U.S. Army Campaigns of the Vietnam War

THE U.S. ARMY BEFORE VIETNAM, 1953–1965

THE U.S. ARMY BEFORE VIETNAM, 19531965

Donald A. Carter

U.S. Army Campaigns of the Vietnam War
CMH Pub 76-3, Paper
2015; 56 pages, illustrations, maps, further readings

GPO S/N: 008-029-00591-3

The U.S. Army Before Vietnam, 1953–1965, by Donald A. Carter, covers the period between the end of the Korean War and the initial deployment of ground combat troops to Vietnam. It describes the organizational and doctrinal changes the Army implemented as it attempted to digest the lessons of one conflict and to prepare the force for another. The pamphlet also discusses the service's efforts to maintain its position in national defense within the parameters of President Eisenhower's New Look strategic policy. A key issue for the Army was the question of how to prepare a force to operate on an atomic battlefield. In order to compete with the Air Force and the Navy for a diminishing defense budget, the Army had to show that it, too, was a modern, forward-thinking organization, prepared to integrate a new family of tactical atomic weapons into its organization and doctrine.
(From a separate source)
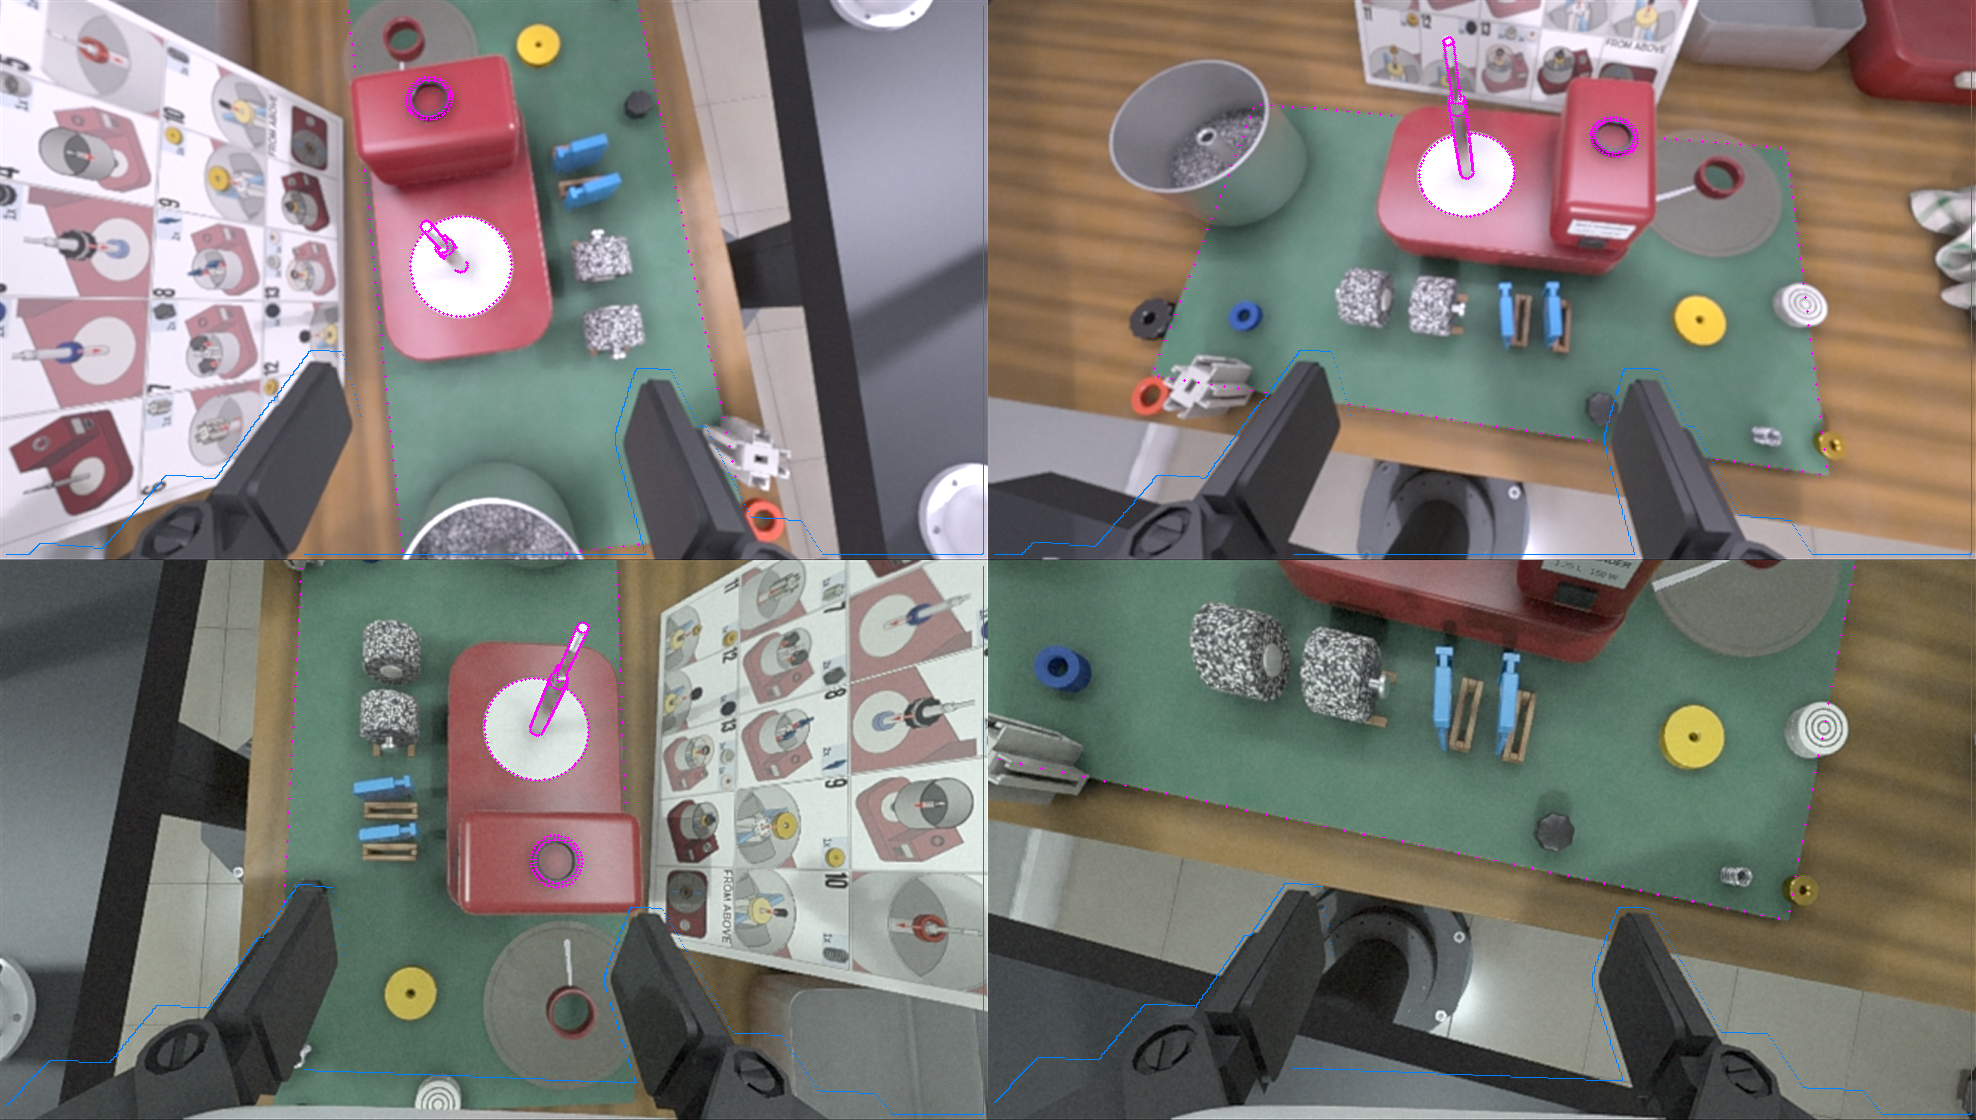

The resulting experiment with the Pentomic division forced Army leaders to reexamine some of their most basic assumptions about future conflict. With the increasing influence of Communist China throughout Southeast Asia, the Army also began to pay greater attention toward counterinsurgency and guerilla warfare. President Kennedy's interest in a doctrine of flexible response and his concern for combatting Communist inspired insurrections prompted the Army to increase training in unconventional warfare and to highlight the capabilities of its developing special forces—the Green Berets.